On Monday, Finance Minister Nirmala Sitharaman conducted a review meeting with the heads of Public Sector Banks (PSBs) and Regional Rural Banks (RRBs). This meeting took place against the backdrop of a recent report by the State Bank of India (SBI), which challenges the prevalent belief that deposit growth in the banking sector is faltering. According to SBI, this perception is a statistical myth.
Credit vs. Deposit Growth: A Deeper Analysis
The SBI report acknowledges that credit growth has indeed outpaced deposit growth in recent years. This has led some to interpret the situation as a sign of decelerating deposit activity.
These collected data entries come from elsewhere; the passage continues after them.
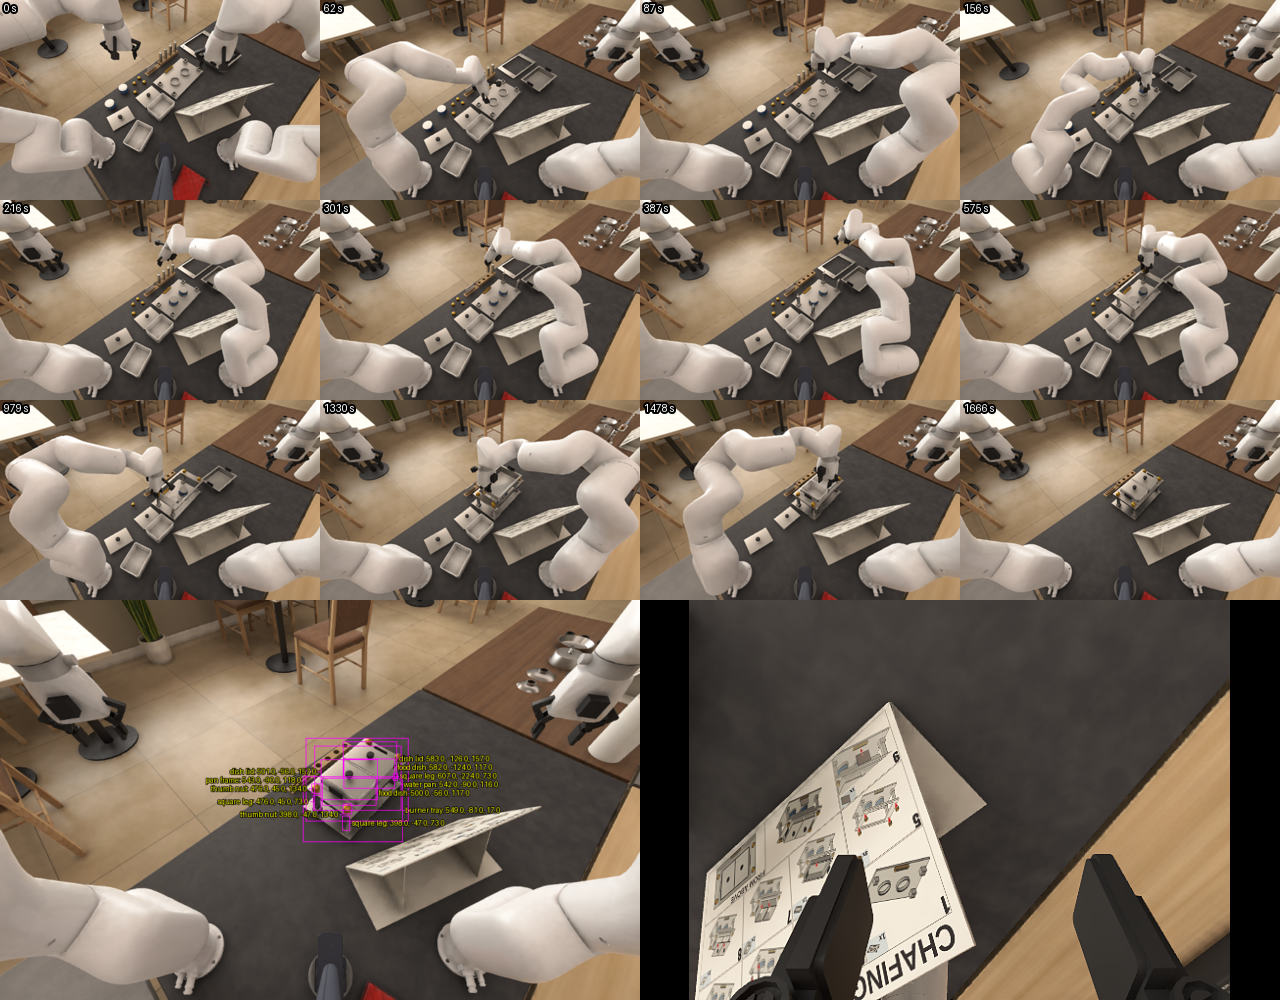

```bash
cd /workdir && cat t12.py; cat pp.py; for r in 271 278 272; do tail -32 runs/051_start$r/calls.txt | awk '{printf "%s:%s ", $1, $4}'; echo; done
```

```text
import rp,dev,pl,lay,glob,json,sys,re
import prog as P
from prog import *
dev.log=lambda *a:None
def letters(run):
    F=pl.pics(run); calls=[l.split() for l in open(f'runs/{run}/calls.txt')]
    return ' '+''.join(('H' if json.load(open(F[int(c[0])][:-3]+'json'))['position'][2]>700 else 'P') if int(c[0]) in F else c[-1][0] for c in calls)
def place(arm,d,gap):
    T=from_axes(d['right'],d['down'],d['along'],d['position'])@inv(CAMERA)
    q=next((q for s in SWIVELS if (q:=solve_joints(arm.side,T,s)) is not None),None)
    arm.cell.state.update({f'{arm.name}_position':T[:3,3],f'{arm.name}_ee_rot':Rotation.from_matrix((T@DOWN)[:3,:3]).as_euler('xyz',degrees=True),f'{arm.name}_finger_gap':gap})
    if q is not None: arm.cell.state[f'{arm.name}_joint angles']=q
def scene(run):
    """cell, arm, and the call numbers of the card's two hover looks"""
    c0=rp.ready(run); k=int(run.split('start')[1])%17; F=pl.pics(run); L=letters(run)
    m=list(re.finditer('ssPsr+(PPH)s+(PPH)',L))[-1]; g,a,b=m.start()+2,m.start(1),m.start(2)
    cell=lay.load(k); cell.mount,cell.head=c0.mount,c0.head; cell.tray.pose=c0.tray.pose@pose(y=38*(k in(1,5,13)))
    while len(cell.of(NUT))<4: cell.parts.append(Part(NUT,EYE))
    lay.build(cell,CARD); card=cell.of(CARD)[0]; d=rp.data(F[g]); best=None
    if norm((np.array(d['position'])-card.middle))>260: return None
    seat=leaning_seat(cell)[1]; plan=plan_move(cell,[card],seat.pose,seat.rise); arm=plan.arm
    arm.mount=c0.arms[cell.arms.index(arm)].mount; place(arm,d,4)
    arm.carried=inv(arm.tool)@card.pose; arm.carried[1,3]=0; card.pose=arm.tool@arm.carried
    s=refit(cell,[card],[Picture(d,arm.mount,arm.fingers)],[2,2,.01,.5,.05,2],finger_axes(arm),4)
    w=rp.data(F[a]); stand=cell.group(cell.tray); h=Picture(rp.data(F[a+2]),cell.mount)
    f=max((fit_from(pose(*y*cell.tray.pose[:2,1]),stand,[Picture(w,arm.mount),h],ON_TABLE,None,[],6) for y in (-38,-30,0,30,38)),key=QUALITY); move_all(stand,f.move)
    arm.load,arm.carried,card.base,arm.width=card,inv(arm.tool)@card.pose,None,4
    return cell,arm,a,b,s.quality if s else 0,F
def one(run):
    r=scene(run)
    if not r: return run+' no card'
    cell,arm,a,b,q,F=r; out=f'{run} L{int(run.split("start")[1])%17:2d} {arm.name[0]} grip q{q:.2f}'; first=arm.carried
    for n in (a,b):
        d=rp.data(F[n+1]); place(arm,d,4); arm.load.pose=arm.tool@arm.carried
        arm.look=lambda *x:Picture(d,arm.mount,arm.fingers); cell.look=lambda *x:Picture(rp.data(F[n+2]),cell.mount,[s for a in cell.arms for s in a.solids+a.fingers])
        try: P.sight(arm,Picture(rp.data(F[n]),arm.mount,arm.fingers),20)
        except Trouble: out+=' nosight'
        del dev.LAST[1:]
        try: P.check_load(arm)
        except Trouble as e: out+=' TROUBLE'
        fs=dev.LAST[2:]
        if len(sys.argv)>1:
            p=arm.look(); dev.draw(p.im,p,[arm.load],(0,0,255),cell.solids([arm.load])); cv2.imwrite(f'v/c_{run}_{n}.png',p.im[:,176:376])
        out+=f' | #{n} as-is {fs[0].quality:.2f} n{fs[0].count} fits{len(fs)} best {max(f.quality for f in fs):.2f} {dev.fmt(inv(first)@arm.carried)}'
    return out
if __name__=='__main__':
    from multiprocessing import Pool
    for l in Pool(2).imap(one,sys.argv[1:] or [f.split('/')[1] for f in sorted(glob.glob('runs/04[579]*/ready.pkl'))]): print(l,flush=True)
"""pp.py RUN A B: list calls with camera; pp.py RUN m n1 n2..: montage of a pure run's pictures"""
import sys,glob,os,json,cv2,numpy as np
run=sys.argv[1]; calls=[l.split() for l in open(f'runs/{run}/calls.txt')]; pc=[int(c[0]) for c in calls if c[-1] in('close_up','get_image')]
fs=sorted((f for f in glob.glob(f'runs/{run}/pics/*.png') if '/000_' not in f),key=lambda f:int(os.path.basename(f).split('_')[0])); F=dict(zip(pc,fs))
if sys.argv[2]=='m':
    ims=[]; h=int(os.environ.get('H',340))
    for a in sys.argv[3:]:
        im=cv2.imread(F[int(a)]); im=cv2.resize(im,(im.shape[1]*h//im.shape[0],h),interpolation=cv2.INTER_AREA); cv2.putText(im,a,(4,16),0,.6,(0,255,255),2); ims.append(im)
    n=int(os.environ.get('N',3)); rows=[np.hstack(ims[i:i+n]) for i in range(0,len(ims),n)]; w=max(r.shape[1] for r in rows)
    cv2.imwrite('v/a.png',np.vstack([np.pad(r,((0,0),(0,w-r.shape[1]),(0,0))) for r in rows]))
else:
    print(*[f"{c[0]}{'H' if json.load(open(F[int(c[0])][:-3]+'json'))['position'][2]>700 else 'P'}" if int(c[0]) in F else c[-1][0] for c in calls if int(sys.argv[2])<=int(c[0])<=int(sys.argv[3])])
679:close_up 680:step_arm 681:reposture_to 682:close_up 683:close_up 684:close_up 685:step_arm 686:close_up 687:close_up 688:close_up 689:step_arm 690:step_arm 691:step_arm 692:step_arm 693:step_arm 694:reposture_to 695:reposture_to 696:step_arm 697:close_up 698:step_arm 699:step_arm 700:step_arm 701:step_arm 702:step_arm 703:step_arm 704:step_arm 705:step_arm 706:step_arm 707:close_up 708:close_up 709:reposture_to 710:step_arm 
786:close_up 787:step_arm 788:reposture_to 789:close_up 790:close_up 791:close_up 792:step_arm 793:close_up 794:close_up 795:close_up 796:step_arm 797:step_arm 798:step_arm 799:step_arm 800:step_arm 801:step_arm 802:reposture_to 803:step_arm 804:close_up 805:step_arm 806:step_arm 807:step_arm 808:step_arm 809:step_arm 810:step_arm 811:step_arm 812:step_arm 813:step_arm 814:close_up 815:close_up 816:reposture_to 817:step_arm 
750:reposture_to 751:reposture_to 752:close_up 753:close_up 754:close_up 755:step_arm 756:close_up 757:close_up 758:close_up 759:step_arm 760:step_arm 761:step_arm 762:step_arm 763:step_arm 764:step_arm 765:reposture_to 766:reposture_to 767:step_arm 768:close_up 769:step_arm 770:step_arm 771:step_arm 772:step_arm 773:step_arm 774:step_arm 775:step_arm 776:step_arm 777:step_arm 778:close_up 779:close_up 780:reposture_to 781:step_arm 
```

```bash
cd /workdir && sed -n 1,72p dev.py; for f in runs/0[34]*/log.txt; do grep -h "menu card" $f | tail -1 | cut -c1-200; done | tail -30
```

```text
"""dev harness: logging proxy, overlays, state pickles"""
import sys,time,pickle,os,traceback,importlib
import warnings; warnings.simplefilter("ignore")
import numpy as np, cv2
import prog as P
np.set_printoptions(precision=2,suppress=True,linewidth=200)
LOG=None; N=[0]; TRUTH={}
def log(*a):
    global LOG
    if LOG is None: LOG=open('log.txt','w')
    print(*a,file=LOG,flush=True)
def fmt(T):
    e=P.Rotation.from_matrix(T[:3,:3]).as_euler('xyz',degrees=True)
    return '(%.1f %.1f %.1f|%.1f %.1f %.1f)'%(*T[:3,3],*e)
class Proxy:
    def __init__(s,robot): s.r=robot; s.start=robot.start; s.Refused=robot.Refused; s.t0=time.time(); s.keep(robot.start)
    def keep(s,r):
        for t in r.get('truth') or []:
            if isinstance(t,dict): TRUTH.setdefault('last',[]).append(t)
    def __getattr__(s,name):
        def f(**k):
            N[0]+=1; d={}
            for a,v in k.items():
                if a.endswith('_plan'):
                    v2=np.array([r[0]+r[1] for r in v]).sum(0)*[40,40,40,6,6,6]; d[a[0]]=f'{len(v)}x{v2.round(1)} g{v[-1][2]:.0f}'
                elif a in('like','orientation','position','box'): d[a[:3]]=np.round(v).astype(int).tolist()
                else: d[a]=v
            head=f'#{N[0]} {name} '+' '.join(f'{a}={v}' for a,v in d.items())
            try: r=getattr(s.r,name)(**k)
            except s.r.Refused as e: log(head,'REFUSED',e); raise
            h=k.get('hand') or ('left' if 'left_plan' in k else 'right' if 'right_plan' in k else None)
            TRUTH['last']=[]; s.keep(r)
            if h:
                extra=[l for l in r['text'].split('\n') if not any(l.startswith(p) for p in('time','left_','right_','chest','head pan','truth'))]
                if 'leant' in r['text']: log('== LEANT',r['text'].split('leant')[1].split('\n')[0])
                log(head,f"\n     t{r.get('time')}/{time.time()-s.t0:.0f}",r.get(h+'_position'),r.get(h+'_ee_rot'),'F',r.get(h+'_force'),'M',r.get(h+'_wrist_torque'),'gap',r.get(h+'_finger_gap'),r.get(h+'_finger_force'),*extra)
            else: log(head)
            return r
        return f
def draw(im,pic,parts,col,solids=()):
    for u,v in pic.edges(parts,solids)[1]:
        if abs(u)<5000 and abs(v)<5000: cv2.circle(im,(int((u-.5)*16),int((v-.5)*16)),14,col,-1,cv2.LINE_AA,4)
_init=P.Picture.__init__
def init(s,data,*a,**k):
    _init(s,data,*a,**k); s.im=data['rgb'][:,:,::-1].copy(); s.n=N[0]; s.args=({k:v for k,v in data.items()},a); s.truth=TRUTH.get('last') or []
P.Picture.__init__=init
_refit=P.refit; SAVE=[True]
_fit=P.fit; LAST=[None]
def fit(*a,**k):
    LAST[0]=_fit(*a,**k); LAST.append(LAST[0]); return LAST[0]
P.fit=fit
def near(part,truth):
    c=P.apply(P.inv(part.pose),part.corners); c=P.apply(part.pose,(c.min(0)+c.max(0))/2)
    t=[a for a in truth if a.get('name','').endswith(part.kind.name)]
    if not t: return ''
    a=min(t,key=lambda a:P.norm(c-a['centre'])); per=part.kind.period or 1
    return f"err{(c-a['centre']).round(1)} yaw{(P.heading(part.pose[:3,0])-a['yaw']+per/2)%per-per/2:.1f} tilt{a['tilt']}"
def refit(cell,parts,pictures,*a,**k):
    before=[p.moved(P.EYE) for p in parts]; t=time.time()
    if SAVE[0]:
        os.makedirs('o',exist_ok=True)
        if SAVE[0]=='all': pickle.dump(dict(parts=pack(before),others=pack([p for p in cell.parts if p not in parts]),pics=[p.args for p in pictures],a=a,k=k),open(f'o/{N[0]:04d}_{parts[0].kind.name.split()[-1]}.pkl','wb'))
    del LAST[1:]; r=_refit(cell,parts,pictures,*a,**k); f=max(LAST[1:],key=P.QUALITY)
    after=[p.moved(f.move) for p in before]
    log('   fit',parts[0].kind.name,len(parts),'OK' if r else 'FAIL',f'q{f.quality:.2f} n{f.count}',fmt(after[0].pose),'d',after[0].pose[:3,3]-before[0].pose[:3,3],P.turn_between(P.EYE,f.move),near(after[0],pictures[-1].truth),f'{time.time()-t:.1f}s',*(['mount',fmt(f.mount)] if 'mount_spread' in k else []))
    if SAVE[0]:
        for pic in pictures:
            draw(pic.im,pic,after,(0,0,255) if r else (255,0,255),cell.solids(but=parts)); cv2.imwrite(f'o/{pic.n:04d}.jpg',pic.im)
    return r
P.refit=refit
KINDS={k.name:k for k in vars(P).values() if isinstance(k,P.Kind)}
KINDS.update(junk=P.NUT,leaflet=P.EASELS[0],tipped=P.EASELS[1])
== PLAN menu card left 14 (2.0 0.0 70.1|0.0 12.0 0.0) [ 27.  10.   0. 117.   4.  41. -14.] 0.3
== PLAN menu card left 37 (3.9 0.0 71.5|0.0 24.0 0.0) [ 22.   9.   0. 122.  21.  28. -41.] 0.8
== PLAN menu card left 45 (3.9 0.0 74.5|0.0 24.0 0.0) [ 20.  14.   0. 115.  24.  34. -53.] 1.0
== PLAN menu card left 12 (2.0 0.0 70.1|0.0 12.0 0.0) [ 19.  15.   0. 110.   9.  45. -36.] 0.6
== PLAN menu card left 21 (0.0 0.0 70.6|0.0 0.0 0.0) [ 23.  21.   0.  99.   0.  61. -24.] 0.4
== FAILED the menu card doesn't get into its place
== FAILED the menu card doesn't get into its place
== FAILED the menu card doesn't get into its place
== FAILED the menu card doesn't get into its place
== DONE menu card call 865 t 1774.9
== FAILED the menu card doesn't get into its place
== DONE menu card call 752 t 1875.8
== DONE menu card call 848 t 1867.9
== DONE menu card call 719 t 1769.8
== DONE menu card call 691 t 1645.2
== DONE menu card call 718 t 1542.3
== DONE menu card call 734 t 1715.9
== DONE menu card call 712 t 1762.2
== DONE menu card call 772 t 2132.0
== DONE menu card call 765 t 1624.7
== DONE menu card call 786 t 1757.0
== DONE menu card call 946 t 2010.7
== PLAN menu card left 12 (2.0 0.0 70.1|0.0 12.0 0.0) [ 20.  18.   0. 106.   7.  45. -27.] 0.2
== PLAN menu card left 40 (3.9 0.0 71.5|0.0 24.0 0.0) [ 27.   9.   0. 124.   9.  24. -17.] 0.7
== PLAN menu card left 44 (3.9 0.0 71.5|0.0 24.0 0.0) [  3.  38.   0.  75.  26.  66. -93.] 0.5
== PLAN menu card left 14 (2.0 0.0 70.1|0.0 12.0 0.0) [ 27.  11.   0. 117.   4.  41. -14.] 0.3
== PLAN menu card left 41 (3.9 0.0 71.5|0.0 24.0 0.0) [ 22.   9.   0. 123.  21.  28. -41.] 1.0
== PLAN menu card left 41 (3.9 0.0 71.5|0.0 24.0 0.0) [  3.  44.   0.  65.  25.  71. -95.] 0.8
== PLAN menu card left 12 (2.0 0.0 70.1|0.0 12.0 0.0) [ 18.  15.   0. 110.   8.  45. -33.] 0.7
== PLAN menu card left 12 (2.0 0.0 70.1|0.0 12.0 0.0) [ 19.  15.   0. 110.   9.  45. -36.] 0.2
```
However, a closer examination reveals a different narrative.
In the fiscal year 2023 (FY23), the banking sector, particularly All Scheduled Commercial Banks (ASCBs), experienced the highest absolute growth in both deposits and credit since 1951-52. Deposits surged by an impressive ₹15.7 lakh crore, while credit expanded by ₹17.8 lakh crore. This rapid expansion pushed the incremental Credit-Deposit (CD) Ratio to a remarkable 113%. The momentum carried over into FY24, with deposits rising by ₹24.3 lakh crore and credit by ₹27.5 lakh crore.
The Myth of Declining Deposit Growth
Contrary to the narrative of slowing deposit growth, the data suggests otherwise. Since FY22, incremental deposit growth has actually outpaced incremental credit growth, with deposits increasing by ₹61 trillion compared to ₹59 trillion in credit. The SBI report states that “Decadal Deposits have expanded by a sharp 2.75 times, but Decadal credit expanded by 2.8 times since FY22, deposits expanded ₹61 trillion vis-a-vis credit expansion at ₹59 trillion.”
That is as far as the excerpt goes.